Monthly Growth in Office-using Employment Sees Biggest Monthly Drop in a Year, But New Office Demand Remains 282% Above Pre-COVID-19 Numbers
NEW YORK — August 25, 2021 — After six consecutive months of growth in new demand for office space, demand eased in July as concerns over a surge in delta variant COVID-19 cases, as well as normal seasonal headwinds, took hold. Despite this, the monthly decline is lower than the typical July pre-pandemic seasonality in both 2018 and 2019. Nationally, the VTS Office Demand Index (VODI) is now 16 percent below its 2018-2019 average, which is used as the ‘100’ point in the Index. The VODI tracks unique tenant tours, both in-person and virtual, of office properties across the nation, and is the earliest available indicator of upcoming office leases, as well as the only commercial real estate index to explicitly track new tenant demand.
New office demand dropped 1.2 percent in July from June, but is lower than the average July decline in 2018 and 2019 of 5.1 percent. New office demand is up 282 percent on a year-over-year basis, reflecting a strong recovery to date.
At the same time, employers slowed the hiring of office-using roles in June. The rate of office-using employment growth in June has fallen to its slowest rate since the depths of the COVID-19 pandemic in June 2020.
“The delta variant is causing some uncertainty across the economy, so it’s no surprise we’re seeing that reflected in demand for office space as well,” said VTS CEO, Nick Romito. “But there’s no need to hit the panic button yet. We’re likely looking at another delay to full recovery, but early indications point to continued relative stability as seen earlier in the year — not the massive drop-offs we saw when the pandemic first began.”
Locally, Boston, Los Angeles, and Seattle bucked the national trend with a month-over-month increase in new demand for office space. At a VODI of 116, Los Angeles is the only market to exceed a VODI score of 100, the benchmark of pre-pandemic level of demand.

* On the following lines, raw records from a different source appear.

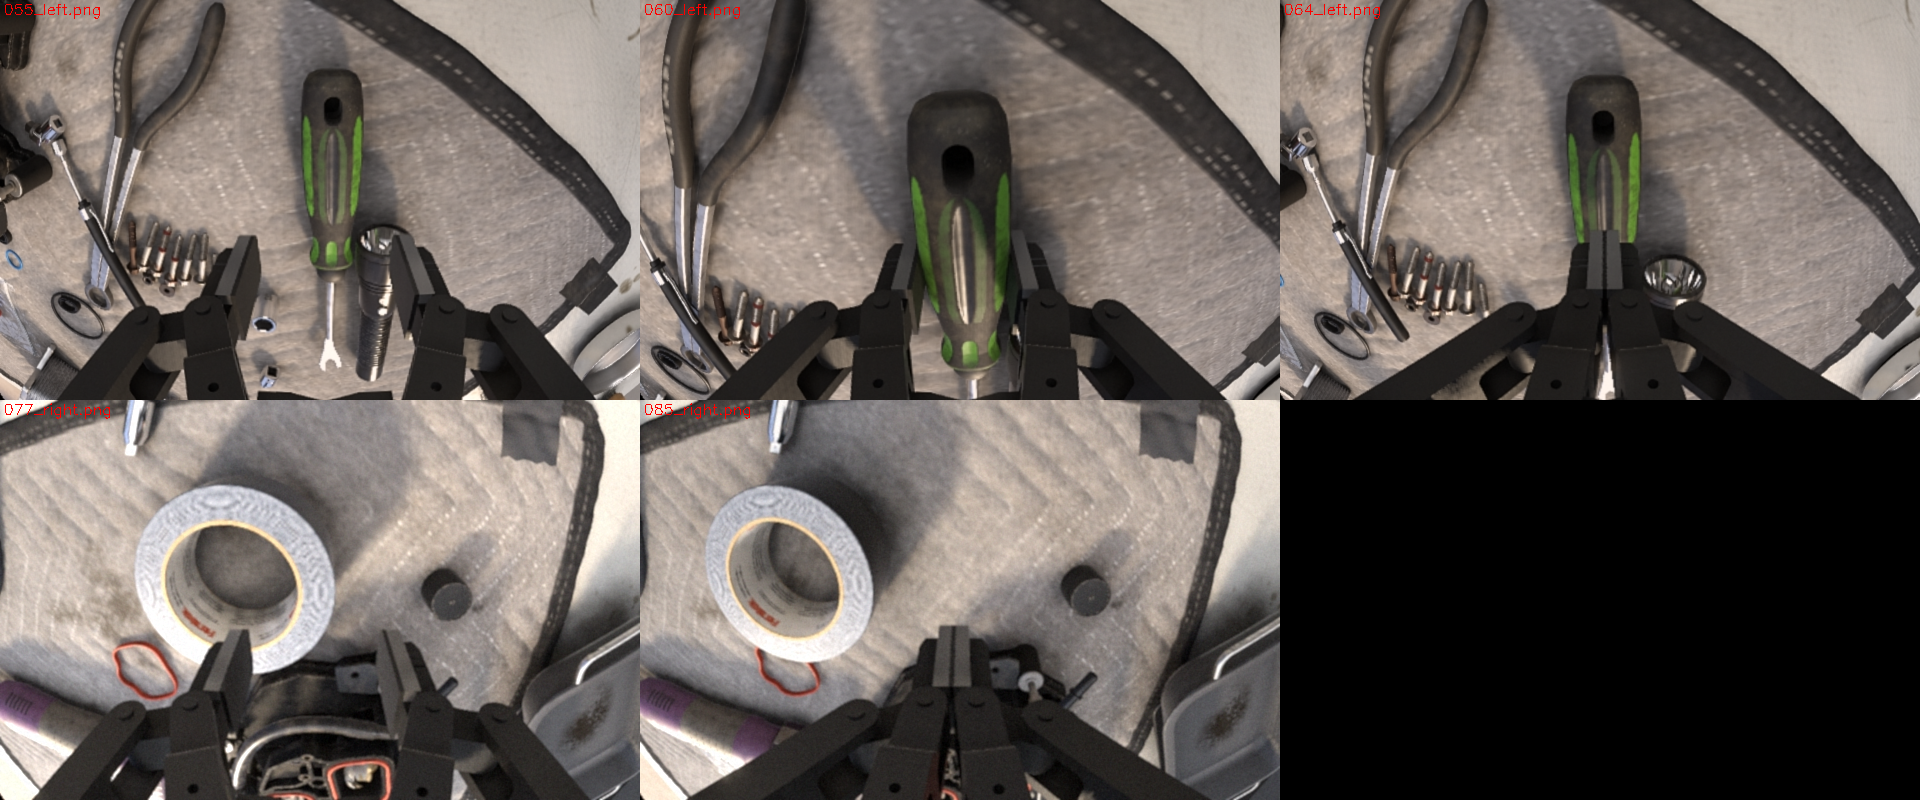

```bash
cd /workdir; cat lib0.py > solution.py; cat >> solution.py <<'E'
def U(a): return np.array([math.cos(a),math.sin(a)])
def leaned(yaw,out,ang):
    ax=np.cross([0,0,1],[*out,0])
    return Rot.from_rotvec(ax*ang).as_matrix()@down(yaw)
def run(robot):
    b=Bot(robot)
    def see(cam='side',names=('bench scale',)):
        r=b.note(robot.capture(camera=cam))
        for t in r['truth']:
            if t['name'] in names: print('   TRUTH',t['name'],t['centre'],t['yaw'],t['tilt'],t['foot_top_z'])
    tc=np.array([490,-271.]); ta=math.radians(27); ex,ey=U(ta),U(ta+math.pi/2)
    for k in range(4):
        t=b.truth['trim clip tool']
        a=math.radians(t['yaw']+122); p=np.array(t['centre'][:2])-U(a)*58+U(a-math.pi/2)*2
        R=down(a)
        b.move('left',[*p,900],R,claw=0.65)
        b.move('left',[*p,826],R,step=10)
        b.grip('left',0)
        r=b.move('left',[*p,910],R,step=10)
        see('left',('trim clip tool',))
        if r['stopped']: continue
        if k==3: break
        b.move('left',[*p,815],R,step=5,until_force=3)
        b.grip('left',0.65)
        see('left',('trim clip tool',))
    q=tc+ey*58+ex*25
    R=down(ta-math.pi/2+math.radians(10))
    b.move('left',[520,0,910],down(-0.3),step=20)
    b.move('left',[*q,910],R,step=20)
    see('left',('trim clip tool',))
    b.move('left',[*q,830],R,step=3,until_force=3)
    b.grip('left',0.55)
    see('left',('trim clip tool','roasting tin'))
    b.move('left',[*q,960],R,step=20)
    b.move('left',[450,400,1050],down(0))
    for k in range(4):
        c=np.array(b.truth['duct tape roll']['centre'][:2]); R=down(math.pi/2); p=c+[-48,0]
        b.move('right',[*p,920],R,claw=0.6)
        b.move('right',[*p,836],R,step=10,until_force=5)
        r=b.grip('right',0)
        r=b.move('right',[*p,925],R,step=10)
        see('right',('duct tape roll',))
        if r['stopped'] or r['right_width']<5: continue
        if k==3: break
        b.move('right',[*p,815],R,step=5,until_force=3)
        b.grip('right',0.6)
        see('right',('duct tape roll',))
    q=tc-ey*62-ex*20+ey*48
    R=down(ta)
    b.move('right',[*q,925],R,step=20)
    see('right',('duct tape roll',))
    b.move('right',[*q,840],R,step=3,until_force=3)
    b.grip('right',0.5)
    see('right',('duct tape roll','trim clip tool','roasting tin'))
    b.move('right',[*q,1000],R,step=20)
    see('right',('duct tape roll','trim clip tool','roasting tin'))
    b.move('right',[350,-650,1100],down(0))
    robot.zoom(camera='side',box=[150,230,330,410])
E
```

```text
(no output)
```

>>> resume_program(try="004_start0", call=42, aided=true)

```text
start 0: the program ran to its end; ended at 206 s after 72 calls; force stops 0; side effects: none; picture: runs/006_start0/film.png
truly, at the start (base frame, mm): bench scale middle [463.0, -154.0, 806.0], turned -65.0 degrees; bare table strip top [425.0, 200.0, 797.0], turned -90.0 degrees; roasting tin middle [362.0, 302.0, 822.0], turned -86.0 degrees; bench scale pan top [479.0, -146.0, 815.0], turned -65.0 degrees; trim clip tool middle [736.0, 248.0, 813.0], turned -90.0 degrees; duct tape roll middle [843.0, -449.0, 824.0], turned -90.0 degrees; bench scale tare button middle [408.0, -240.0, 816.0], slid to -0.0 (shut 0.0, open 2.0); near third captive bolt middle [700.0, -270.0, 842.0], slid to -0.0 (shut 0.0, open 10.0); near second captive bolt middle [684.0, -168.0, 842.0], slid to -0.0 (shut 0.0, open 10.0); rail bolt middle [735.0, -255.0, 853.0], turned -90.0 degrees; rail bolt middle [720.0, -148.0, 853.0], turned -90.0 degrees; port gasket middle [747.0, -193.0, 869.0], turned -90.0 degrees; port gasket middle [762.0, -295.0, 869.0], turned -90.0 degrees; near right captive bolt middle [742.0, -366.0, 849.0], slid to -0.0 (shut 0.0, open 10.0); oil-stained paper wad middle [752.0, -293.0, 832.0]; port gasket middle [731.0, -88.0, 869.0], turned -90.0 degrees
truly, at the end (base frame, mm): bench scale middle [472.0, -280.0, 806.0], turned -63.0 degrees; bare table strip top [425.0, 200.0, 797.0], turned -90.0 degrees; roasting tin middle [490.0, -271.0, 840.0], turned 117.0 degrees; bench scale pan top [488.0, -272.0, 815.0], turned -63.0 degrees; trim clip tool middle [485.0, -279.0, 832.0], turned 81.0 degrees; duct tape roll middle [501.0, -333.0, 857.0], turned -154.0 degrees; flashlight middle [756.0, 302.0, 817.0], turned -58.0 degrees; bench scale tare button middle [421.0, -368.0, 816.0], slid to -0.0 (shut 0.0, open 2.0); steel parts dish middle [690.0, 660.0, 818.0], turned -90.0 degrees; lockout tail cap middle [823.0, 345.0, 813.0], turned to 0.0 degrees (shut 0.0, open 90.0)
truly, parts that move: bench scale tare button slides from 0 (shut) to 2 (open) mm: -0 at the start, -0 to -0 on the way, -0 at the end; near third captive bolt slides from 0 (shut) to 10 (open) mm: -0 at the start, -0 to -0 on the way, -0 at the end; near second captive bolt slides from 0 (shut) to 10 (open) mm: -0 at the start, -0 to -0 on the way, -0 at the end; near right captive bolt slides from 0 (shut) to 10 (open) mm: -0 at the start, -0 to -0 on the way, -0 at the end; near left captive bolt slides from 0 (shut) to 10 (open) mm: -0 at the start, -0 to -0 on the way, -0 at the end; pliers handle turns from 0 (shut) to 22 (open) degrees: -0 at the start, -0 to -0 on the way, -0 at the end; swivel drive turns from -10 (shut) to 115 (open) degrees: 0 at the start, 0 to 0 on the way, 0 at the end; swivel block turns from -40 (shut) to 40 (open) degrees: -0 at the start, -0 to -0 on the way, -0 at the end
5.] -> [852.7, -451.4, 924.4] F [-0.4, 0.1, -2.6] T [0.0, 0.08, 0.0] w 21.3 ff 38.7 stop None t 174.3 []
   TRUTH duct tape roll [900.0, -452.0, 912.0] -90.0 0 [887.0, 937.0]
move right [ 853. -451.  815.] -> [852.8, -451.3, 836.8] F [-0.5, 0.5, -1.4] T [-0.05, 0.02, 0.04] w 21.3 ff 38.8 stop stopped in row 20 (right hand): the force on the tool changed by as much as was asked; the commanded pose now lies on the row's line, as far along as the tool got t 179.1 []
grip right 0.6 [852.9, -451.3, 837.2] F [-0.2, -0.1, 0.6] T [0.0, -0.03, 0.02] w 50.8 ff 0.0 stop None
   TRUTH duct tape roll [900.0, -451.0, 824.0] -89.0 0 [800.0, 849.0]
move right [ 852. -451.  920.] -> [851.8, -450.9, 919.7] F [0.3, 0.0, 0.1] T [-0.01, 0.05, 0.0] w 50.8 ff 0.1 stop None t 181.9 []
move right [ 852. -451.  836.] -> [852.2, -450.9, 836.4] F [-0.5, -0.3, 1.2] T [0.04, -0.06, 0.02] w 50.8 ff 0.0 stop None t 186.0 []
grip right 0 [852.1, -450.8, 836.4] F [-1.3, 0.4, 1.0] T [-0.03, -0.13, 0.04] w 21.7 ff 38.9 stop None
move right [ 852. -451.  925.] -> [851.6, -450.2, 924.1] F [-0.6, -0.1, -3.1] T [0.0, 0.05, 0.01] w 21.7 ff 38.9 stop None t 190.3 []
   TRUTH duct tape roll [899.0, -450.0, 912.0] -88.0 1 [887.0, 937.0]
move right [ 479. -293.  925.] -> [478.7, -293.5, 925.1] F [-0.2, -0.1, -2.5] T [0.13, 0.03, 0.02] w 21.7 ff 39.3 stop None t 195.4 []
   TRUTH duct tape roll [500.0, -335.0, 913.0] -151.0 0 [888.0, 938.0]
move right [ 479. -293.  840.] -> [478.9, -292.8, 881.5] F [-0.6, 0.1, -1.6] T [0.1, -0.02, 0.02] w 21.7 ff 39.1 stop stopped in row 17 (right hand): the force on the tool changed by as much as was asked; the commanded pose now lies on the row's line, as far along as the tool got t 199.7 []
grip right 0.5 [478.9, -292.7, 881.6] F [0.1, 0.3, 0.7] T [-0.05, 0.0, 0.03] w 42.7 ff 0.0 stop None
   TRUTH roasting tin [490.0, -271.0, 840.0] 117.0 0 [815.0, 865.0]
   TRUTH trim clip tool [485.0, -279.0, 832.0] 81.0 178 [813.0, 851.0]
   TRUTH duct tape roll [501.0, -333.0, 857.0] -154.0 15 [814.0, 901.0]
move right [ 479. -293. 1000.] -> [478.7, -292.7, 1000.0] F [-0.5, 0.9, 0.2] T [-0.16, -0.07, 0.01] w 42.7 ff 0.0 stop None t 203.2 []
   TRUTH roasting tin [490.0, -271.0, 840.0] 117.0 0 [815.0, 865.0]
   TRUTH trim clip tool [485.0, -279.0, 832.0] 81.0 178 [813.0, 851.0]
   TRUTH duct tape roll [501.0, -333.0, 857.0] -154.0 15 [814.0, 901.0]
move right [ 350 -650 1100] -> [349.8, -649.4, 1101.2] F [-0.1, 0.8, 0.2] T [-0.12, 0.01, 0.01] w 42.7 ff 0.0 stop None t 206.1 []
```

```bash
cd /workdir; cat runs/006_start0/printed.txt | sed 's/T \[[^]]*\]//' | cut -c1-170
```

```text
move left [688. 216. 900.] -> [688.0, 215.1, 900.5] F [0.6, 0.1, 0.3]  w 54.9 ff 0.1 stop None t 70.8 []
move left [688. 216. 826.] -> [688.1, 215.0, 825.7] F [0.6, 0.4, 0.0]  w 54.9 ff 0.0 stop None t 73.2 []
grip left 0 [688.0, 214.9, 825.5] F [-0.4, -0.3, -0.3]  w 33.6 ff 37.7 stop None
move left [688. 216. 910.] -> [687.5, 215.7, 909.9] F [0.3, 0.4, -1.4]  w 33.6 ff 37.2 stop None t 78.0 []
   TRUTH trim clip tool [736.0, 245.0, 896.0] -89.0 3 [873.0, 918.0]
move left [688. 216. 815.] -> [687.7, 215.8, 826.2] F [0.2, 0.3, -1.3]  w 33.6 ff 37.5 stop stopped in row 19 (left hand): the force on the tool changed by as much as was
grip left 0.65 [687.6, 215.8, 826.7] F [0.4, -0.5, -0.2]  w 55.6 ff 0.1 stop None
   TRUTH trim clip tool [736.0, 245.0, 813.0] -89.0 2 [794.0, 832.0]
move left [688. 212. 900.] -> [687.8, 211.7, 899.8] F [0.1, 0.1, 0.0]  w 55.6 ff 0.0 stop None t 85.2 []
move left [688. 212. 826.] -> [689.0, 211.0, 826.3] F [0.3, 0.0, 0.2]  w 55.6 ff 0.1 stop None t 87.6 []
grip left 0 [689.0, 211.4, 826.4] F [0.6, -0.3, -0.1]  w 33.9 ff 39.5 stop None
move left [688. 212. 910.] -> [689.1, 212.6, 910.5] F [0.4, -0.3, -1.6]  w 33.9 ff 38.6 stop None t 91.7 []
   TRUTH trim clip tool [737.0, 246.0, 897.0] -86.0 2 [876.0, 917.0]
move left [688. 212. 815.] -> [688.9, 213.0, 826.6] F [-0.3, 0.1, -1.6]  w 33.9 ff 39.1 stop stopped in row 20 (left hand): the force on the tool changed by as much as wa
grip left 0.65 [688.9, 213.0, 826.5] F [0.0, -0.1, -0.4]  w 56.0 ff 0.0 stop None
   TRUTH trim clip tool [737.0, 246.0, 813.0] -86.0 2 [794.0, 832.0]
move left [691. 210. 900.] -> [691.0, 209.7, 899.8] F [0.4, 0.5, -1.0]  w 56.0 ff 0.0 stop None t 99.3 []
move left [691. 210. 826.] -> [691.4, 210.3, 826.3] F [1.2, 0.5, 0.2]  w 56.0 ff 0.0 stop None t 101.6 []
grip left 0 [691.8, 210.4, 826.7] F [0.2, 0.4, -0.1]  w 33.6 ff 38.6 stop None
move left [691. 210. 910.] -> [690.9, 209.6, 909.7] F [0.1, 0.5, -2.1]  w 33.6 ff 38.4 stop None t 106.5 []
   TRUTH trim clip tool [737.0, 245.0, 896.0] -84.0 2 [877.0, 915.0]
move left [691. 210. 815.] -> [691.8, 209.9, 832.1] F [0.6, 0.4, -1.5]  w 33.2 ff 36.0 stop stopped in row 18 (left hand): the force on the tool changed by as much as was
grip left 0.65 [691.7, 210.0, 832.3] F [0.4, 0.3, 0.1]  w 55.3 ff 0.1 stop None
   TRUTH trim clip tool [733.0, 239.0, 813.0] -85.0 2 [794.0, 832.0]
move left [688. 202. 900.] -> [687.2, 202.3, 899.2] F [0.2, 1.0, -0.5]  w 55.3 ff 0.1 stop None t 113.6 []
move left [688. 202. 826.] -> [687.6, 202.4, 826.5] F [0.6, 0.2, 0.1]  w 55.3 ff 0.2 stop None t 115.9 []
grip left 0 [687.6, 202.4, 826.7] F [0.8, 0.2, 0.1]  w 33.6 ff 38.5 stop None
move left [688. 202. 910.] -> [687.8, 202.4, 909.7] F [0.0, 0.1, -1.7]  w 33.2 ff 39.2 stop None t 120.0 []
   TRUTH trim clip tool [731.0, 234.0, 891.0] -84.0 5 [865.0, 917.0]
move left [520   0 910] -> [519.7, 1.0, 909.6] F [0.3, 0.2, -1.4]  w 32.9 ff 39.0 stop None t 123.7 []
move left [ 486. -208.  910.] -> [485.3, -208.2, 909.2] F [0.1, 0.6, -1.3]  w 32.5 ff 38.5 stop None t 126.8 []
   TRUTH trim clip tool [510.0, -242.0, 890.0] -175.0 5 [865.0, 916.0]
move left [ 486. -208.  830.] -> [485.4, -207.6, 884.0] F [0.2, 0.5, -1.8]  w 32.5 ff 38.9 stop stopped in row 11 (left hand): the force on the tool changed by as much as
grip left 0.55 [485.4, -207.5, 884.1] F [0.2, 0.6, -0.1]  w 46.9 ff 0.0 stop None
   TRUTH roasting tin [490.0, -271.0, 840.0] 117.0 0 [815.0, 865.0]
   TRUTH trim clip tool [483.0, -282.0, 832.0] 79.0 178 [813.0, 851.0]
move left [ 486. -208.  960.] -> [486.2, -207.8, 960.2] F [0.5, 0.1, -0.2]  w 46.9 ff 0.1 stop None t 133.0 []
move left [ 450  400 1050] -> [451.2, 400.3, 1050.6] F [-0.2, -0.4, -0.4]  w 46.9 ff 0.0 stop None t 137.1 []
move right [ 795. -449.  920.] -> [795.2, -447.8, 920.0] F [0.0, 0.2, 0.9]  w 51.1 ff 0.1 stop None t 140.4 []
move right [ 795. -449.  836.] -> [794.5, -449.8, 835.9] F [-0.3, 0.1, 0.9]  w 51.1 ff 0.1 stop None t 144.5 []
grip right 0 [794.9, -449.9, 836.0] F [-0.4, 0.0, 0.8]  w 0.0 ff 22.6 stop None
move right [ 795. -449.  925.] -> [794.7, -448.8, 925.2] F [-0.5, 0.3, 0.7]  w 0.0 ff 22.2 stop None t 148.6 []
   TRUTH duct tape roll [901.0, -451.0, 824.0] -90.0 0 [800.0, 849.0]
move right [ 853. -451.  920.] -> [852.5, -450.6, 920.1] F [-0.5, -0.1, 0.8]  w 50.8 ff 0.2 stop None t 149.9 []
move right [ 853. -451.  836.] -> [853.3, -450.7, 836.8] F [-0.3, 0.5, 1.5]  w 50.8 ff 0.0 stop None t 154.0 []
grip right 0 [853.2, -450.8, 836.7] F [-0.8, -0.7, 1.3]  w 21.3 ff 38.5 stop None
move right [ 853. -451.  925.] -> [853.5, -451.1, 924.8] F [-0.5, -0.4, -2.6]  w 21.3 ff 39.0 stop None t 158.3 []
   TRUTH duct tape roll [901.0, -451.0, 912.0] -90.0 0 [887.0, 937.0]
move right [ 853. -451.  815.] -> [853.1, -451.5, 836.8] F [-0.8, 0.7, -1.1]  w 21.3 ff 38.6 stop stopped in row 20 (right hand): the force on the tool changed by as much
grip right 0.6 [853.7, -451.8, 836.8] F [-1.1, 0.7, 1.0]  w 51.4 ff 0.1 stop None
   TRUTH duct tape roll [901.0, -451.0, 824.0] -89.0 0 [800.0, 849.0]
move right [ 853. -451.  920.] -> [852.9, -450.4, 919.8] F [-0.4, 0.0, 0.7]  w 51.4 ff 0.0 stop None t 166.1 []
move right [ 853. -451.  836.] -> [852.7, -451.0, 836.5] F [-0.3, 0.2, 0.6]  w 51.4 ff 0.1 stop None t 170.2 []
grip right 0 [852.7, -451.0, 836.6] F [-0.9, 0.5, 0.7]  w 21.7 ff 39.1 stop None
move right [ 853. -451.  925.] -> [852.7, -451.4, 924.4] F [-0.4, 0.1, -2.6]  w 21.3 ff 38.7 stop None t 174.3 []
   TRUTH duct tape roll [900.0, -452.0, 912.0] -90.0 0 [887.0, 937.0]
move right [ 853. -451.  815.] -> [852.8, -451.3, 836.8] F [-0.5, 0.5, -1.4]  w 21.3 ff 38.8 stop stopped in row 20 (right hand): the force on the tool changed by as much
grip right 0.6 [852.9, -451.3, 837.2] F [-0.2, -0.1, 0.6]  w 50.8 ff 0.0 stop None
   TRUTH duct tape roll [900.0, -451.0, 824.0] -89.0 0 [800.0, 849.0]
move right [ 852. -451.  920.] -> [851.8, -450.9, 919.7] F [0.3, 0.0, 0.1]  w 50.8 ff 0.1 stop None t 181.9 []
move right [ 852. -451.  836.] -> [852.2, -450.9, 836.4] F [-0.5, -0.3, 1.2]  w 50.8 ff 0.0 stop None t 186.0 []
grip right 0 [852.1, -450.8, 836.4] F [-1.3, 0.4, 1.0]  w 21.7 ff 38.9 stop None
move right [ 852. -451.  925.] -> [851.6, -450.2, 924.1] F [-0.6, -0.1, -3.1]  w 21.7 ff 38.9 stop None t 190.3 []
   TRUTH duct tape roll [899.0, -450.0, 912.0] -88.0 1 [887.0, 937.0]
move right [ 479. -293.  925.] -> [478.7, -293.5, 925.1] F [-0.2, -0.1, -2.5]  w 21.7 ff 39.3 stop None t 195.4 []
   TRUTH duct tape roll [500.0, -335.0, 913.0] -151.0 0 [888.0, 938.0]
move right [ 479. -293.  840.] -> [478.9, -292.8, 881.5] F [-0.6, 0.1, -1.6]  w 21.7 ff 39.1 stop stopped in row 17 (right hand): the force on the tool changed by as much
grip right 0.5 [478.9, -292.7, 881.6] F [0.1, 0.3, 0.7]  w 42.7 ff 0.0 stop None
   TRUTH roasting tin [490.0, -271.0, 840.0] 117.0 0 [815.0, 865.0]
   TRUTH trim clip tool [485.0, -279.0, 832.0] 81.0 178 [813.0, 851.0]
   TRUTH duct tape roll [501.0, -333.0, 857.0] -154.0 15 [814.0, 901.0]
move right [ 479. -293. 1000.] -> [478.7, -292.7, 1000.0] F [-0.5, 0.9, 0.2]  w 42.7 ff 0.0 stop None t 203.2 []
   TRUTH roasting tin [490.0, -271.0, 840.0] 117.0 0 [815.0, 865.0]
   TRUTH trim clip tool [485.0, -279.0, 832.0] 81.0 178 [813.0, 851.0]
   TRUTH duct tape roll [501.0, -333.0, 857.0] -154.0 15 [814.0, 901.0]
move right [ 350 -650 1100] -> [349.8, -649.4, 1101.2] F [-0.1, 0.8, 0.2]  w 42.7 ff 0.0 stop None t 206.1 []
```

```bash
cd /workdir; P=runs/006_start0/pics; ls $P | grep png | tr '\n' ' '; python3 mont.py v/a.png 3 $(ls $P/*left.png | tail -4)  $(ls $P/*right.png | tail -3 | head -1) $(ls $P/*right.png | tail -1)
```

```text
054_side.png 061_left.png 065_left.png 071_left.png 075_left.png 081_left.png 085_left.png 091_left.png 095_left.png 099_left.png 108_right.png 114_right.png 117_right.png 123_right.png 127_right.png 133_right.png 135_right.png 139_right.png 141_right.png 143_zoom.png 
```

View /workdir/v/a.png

Seattle, despite seeing a substantial 8.6 percent increase in demand for office space in July, is still 24 points below its pre-pandemic level of 100.
|VODI Cities||National||Boston||Chicago||Los Angeles||New York City||San Francisco||Seattle||Washington, D.C.|
|Current VODI (July)||84||64||86||116||92||62||76||78|
|Month-over-Month Change (%)||-1.2%||6.7%||-4.4%||13.7%||-4.2%||-7.5%||8.6%||-2.5%|
|Month-over-Month Change (VODI points)||-1||4||-4||14||-4||-5||6||-2|
|Quarter-over-Quarter Change (%) May-July||12%||20.8%||26.5%||48.7%||10.8%||-1.6%||-8.4%||-12.4%|
|Quarter-over-Quarter Change (VODI points) May-July||9||11||18||38||9||-1||-7||-11|
*Data on remote-friendly jobs is attributed to a study by Apartment List which builds on prior academic work (Dingel & Neiman (2020).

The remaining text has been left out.